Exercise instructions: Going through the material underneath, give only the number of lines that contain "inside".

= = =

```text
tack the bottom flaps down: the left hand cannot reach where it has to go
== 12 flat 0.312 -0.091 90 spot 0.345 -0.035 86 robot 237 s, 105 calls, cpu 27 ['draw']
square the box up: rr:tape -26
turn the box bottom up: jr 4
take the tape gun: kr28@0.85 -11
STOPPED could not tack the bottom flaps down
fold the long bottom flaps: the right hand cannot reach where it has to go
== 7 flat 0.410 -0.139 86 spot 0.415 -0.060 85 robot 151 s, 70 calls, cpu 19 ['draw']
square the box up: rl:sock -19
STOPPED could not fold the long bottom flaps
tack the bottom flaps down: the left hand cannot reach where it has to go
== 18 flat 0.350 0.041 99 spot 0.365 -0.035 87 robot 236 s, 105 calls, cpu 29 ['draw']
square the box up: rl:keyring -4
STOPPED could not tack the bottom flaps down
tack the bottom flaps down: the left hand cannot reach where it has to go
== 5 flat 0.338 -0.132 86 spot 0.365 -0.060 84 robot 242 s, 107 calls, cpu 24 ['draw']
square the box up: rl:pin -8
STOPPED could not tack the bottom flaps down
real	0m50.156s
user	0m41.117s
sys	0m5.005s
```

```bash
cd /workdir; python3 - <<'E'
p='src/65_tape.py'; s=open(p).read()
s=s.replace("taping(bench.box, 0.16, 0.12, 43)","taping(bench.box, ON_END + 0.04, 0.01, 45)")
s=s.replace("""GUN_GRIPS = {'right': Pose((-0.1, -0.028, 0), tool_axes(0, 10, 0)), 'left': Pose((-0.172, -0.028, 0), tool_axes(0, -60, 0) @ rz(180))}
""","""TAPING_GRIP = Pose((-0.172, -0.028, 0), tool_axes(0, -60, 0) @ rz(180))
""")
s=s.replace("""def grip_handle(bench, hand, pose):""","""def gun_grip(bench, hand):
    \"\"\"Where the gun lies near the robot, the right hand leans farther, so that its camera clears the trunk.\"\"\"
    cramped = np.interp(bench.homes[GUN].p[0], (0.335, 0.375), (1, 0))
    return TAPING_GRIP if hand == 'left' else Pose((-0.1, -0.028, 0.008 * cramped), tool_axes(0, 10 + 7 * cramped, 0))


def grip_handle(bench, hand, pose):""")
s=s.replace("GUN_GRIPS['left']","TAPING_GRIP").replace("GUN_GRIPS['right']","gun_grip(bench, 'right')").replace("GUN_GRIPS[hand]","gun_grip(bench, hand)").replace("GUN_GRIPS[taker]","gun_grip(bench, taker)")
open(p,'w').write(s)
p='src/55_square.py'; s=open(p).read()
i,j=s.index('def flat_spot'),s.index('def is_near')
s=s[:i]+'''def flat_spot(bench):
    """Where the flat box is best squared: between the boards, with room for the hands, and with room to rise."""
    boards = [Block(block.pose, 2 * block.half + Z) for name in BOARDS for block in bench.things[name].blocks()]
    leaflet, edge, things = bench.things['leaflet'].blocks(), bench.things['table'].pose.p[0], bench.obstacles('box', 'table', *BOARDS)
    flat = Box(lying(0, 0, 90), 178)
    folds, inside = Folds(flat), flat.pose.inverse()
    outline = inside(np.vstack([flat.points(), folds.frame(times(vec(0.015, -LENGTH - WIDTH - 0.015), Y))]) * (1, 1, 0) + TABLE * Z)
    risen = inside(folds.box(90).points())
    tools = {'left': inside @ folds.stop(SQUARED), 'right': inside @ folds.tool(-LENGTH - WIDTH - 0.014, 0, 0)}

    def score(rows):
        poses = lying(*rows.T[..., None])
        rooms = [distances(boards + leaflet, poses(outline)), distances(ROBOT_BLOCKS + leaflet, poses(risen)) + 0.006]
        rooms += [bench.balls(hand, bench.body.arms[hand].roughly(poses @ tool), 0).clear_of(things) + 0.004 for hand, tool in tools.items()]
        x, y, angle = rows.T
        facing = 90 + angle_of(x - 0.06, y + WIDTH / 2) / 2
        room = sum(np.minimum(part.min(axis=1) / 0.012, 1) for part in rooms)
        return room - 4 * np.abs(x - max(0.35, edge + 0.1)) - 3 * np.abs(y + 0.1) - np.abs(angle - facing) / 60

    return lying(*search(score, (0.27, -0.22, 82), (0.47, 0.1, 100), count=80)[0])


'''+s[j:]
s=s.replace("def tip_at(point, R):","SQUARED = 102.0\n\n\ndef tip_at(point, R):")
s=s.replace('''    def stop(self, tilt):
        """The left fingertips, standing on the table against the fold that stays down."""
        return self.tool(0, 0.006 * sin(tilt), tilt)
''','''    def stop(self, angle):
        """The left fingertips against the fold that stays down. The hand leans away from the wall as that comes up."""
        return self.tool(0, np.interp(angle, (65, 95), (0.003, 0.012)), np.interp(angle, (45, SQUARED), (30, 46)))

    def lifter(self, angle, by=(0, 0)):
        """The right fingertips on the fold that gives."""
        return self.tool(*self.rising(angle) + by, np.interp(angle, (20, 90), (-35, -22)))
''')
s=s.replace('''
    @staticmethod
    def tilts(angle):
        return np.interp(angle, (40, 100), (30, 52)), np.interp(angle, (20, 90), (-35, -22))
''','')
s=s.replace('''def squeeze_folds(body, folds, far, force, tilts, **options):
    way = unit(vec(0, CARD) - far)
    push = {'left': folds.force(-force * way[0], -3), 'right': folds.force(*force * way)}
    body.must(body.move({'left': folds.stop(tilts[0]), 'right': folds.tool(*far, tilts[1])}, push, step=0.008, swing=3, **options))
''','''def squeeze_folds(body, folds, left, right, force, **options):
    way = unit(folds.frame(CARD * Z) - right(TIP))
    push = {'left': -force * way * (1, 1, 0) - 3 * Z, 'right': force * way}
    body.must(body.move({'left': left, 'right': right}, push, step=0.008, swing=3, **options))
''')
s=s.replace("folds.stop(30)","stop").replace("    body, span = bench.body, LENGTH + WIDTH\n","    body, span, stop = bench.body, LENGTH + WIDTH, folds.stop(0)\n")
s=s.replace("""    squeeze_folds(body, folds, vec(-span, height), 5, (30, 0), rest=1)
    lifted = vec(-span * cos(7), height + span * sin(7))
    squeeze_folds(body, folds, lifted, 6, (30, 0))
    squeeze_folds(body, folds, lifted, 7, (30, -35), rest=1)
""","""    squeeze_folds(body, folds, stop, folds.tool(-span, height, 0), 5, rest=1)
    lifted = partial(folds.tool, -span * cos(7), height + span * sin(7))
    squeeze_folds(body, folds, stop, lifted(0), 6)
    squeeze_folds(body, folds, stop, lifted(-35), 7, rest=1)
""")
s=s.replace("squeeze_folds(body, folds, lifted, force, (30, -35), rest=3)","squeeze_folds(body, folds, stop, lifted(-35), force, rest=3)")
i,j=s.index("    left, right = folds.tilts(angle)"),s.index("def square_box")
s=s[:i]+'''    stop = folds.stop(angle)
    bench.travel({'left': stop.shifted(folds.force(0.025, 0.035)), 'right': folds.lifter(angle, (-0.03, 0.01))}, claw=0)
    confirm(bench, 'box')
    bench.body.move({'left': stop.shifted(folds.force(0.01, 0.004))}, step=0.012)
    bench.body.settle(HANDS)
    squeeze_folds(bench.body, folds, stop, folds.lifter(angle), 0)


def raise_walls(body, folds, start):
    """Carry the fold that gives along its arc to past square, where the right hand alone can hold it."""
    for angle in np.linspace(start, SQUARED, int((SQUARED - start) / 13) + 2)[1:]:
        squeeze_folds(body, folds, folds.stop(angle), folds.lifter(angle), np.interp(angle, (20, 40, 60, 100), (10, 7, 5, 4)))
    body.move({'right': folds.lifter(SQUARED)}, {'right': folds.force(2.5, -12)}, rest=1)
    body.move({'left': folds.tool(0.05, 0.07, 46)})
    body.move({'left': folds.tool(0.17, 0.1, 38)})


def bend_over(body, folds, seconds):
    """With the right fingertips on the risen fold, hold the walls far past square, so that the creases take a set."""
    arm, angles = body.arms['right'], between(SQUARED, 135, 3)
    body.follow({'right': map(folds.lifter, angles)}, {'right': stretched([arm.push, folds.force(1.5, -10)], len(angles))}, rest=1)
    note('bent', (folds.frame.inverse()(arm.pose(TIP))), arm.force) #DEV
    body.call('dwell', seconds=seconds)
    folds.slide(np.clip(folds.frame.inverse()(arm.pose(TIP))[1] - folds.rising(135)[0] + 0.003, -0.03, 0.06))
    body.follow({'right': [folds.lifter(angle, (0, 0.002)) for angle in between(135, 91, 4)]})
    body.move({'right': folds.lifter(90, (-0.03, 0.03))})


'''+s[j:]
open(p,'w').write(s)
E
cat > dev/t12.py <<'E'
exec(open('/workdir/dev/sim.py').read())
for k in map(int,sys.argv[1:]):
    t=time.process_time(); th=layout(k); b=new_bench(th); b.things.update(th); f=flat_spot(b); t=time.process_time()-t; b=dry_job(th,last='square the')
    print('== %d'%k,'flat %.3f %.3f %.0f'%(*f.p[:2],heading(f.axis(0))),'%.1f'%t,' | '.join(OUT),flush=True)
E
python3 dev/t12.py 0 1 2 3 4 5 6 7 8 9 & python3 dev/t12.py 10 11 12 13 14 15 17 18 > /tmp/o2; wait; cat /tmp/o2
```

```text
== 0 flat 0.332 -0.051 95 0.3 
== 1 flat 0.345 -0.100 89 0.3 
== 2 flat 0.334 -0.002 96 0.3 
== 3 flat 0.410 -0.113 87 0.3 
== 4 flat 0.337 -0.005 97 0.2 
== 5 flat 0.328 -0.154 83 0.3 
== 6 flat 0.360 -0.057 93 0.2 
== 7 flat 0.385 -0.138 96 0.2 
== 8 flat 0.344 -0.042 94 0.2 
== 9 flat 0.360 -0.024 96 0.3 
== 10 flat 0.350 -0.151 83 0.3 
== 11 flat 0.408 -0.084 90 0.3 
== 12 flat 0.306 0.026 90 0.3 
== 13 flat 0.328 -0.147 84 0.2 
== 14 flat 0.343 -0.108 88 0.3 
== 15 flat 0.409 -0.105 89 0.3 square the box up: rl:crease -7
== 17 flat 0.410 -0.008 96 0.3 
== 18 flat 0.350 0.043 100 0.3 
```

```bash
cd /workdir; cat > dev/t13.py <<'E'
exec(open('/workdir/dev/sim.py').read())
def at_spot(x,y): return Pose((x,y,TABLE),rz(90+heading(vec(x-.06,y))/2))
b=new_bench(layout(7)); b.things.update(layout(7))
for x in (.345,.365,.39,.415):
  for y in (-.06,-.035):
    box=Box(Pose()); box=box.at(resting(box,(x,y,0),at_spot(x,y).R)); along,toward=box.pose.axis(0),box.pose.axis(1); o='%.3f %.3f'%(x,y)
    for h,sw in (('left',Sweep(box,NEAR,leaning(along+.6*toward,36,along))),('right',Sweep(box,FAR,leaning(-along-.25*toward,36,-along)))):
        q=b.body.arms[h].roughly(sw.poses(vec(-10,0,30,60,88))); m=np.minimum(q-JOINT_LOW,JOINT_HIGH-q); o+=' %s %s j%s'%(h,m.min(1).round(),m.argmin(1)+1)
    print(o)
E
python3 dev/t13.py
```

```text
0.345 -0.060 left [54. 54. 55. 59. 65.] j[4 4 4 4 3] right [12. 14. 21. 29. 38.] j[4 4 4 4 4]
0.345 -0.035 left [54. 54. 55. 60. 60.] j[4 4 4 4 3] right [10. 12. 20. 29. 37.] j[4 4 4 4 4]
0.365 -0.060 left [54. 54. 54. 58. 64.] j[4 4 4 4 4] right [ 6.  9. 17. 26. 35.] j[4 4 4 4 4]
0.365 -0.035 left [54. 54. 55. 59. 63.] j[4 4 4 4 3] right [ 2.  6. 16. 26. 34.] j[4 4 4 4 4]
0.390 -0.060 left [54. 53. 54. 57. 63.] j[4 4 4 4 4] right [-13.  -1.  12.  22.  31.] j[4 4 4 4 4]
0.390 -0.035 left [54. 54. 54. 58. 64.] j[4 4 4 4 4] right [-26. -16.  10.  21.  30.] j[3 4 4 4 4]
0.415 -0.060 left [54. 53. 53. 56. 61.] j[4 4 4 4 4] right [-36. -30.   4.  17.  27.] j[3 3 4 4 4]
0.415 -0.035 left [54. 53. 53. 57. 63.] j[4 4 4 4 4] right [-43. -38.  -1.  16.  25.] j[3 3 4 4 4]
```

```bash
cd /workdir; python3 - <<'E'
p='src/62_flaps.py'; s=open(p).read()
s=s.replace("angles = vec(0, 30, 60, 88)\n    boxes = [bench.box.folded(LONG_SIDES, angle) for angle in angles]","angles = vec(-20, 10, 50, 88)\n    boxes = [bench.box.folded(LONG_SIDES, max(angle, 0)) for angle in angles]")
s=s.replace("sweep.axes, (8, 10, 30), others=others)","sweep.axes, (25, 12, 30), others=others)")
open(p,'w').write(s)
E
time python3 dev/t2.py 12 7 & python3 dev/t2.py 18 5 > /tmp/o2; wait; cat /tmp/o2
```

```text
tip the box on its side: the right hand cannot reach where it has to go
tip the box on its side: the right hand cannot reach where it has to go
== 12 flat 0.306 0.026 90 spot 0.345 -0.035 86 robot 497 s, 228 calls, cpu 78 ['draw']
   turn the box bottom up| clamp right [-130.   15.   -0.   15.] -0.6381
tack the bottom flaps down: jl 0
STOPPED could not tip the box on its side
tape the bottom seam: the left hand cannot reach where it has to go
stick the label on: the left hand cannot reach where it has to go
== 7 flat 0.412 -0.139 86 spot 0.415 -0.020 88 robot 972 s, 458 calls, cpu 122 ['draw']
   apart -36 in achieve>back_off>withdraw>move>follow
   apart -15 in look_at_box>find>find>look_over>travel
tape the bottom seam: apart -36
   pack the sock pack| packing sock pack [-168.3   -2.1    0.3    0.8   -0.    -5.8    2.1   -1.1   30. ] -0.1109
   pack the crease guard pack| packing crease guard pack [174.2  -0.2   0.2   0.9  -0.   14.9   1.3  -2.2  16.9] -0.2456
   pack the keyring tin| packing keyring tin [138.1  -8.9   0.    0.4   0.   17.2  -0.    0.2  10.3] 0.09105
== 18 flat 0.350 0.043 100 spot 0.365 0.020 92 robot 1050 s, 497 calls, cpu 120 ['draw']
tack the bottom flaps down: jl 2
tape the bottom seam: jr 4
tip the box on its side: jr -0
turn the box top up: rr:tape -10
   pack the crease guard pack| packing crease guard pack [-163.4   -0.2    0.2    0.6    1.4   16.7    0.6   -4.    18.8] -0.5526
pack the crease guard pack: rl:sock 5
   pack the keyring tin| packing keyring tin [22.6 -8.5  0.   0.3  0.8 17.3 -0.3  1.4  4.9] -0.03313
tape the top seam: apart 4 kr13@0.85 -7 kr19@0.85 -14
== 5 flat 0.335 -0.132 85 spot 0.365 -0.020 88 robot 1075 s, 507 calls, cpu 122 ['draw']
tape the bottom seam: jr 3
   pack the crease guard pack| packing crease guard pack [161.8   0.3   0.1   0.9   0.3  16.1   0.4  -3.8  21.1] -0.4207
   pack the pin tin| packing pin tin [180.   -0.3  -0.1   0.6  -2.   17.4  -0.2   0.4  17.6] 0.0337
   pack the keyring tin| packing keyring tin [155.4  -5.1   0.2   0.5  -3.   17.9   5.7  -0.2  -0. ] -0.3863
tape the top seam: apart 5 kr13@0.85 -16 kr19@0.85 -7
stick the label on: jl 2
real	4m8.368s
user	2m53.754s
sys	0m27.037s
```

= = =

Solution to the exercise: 4